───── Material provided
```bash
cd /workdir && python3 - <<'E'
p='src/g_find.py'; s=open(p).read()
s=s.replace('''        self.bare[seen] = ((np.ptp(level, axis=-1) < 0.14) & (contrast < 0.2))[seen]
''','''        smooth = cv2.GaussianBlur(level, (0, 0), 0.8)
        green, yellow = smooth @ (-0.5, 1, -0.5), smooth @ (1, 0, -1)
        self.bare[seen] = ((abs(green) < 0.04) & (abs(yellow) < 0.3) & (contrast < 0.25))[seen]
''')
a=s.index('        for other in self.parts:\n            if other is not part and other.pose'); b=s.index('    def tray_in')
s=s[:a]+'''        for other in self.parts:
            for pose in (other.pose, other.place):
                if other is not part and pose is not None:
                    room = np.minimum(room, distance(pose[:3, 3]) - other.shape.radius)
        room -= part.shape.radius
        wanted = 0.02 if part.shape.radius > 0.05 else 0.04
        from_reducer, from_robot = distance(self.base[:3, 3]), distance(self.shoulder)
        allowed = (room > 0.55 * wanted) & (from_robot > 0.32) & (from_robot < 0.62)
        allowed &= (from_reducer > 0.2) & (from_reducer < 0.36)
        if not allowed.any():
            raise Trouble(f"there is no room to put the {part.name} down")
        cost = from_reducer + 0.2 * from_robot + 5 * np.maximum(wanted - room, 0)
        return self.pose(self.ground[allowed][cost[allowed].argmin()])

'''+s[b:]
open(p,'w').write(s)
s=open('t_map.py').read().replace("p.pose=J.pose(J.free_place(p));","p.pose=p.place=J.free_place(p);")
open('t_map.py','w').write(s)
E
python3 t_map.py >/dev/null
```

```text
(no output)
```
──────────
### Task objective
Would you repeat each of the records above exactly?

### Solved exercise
```bash
cd /workdir && python3 - <<'E'
p='src/g_find.py'; s=open(p).read()
s=s.replace('''        self.bare[seen] = ((np.ptp(level, axis=-1) < 0.14) & (contrast < 0.2))[seen]
''','''        smooth = cv2.GaussianBlur(level, (0, 0), 0.8)
        green, yellow = smooth @ (-0.5, 1, -0.5), smooth @ (1, 0, -1)
        self.bare[seen] = ((abs(green) < 0.04) & (abs(yellow) < 0.3) & (contrast < 0.25))[seen]
''')
a=s.index('        for other in self.parts:\n            if other is not part and other.pose'); b=s.index('    def tray_in')
s=s[:a]+'''        for other in self.parts:
            for pose in (other.pose, other.place):
                if other is not part and pose is not None:
                    room = np.minimum(room, distance(pose[:3, 3]) - other.shape.radius)
        room -= part.shape.radius
        wanted = 0.02 if part.shape.radius > 0.05 else 0.04
        from_reducer, from_robot = distance(self.base[:3, 3]), distance(self.shoulder)
        allowed = (room > 0.55 * wanted) & (from_robot > 0.32) & (from_robot < 0.62)
        allowed &= (from_reducer > 0.2) & (from_reducer < 0.36)
        if not allowed.any():
            raise Trouble(f"there is no room to put the {part.name} down")
        cost = from_reducer + 0.2 * from_robot + 5 * np.maximum(wanted - room, 0)
        return self.pose(self.ground[allowed][cost[allowed].argmin()])

'''+s[b:]
open(p,'w').write(s)
s=open('t_map.py').read().replace("p.pose=J.pose(J.free_place(p));","p.pose=p.place=J.free_place(p);")
open('t_map.py','w').write(s)
E
python3 t_map.py >/dev/null
```

```text
(no output)
```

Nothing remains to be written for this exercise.